Desde que Jorge Jesus venceu o Ceará por 3 a 0, fora de casa, colocando praticamente todo o time titular em campo, três dias antes da decisão das quartas de final da Copa Libertadores da América diante do Internacional, muitos passaram a esbravejar contra todos os outros treinadores brasileiros nas redes sociais carregando a narrativa de que jogador não precisa ser poupado. Porém, naquela ocasião, Filipe Luís, Rafinha, Everton Ribeiro e Bruno Henrique começaram no banco de reservas, sendo que os últimos três entraram nos 20 minutos finais do confronto, gerando todo o debate em cima do tema “Jorge Jesus prova que não é necessário poupar”. Quase uma ilusão de ótica para aqueles que não assistiram ao jogo, mas apenas olharam quem apareceu na telinha enquanto batiam o olho. Percebem a primeira miopia na narrativa que se criou?

Depois, contra o Fortaleza, Jesus foi questionado sobre um descanso para titulares ás vésperas da decisão da semifinal da Copa Libertadores contra o Grêmio. Já sabedor de sua fama, o técnico aproveitou a ignorância do senso comum e a ausência de pesquisa para sustentar a narrativa já citada no último parágrafo (que criou uma espécie de segredo mágico do português apresentado única e exclusivamente no departamento de fisiologia do Flamengo). Diante disso, a resposta foi impactante:

– Minha cultura não é essa (de poupar). E os jogadores provam domingo a domingo. Descansar? Isso não existe. Vamos descansar nos dias que temos. Quinta, sexta, sábado… Domingo é para correr.

No Castelão, Rafinha, Arrascaeta e Filipe Luís estavam se recuperando de lesão. Bruno Henrique e Everton Ribeiro estavam suspensos. Gerson iniciou jogando, mas foi substituído já no intervalo do jogo no Castelão. Contra o Fluminense, Arão, que iniciou contra o Fortaleza, não começou jogando e Gerson mais uma vez foi substituído (dessa vez na metade da segunda etapa) para a sua entrada.

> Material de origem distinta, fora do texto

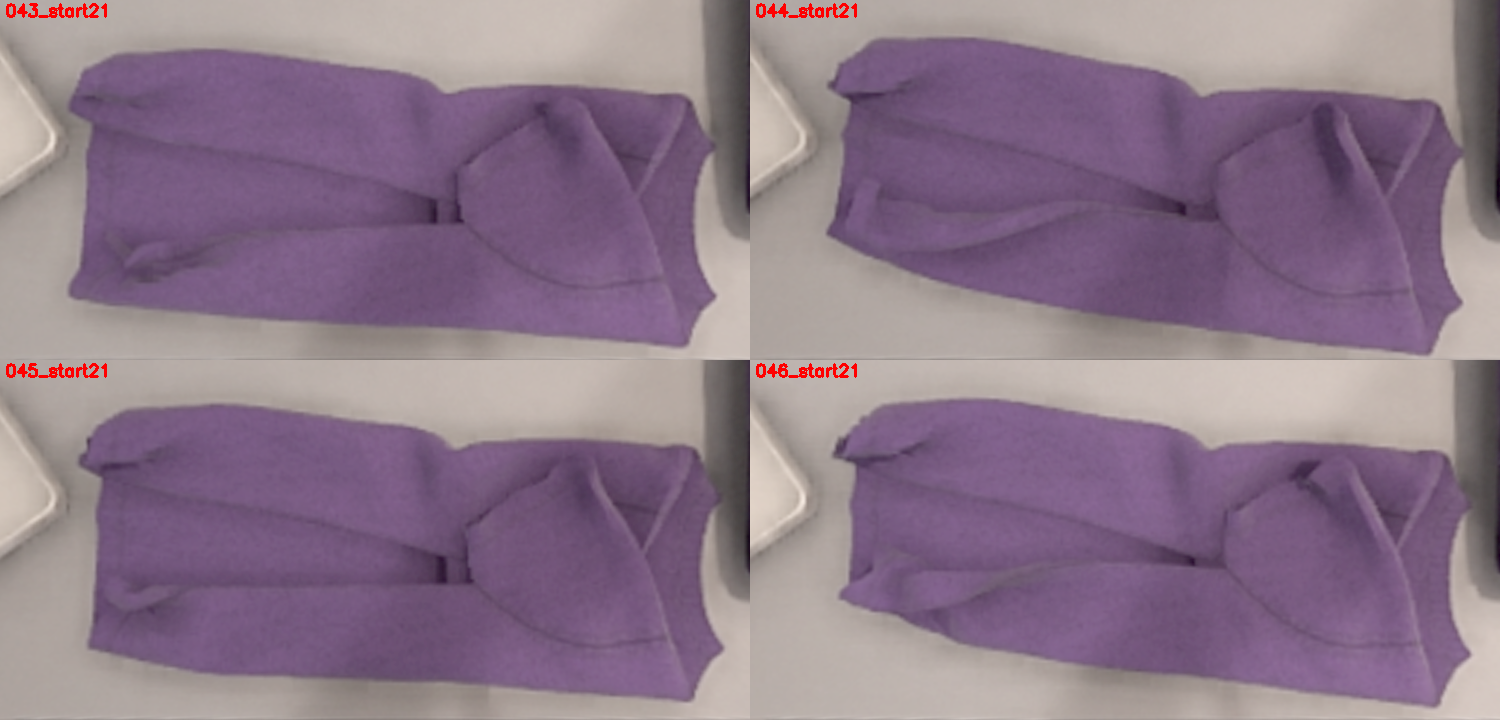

Vitinho, que jogou toda a partida contra o Fortaleza, saiu para a entrada do importante Reinier, que havia atuado também por noventa minutos no Castelão. Filipe Luís retornou de lesão e os suspensos Everton Ribeiro e Bruno Henrique voltaram de fôlego novo ao time. Toda essa conjuntura é exemplo do que faz com que muitos imaginem que ninguém é poupado, quando na verdade é possível poupar nas suspensões ou poupar até mesmo de sequências de 90 minutos.

Não há magia no futebol e Jorge Jesus sabe disso. O técnico do Flamengo é inteligente, sagaz e sabe valorizar seu trabalho. A forma de jogar do português é tão inteligente quanto a forma de poupar seu elenco e de vender a ideia de que “descansar não existe”. Há quem jure que o Flamengo não poupa ninguém e os outros times poupam jogadores o tempo todo. Diante da pesquisa que fizemos, pegando um total de 29 jogos do Flamengo e 27 jogos do Palmeiras desde o retorno da Copa América, essa máxima fria e absoluta ganha debate.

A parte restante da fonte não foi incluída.